Suzanne in the Somerset countryside Suzanne in the Somerset countryside Suzanne Wynn

Food writer and CPRE member Suzanne Wynn tells of her gradual discovery of local food

I live on the Mendip hills in north Somerset. You can’t grow much above the 600ft level at which I live, but grazing is important for managing the land so I feel no guilt at eating this naturally reared meat. Lower down the valley is perfect for dairy farming. Unpasteurised milk and cream come from a small farm with only a dozen Jersey cows, and my favourite yogurt comes from a herd of Guernsey cows 20 miles away.

The whole of Somerset is of course known for its orchards, especially for cider production. Many orchards have been lost but those remaining are highly appreciated and an important source of fruit. I drink local apple juice all year and manage to be eating some form of local orchard fruit for at least half the time. Together with a small group of people we have purchased a press to help ensure that orchard fruit does not go to waste.

I haven’t ever analysed exactly what proportion of my food comes from within 30 miles of where I live, but I know it is well in excess of 30%. Quality, both in terms of taste and farming practice is of paramount importance to me, so if this requires me to widen the radius to include Dorset and perhaps the rest of the West Country, I do so, but that then covers around 70% of what I eat with the rest of the UK bringing me up to 80%. This didn’t happen overnight. I have always eaten seasonally, but it was meat that first determined me to shop away from supermarkets and the rest has gradually fallen into place.

I know I eat better quality food as a result and the pleasure is enhanced by knowing who has produced it and how. However, my original motivation came from my dissatisfaction with the food in supermarkets. It didn’t taste as I remembered it could, and should, taste and as a keen cook I knew that you can’t create a great meal from inferior ingredients. I started to grow my own vegetables but thank goodness my efforts are now supplemented by an increasing number of local growers. On the sunny southern side of Mendip there are small market gardens - it used to be famed for strawberries, but asparagus is the best produce here now.
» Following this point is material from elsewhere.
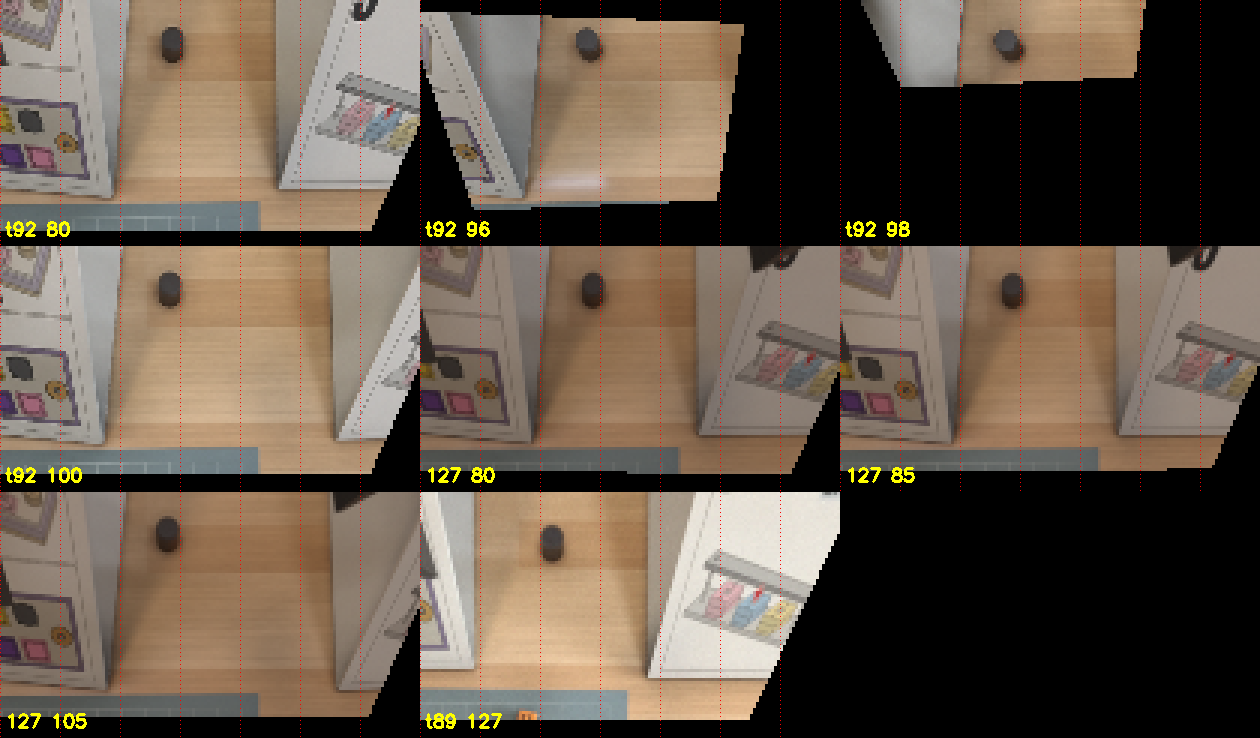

If I have a word of caution for those just embarking on this wonderful journey it is that you will need to become a more questioning and discerning shopper than you are encouraged to be in a supermarket. Farmers’ markets are wonderful places for talking to producers and the more you do it the more you – and they, will learn. Great enjoyment is to be had every day as a result of becoming more engaged with your food and its producers.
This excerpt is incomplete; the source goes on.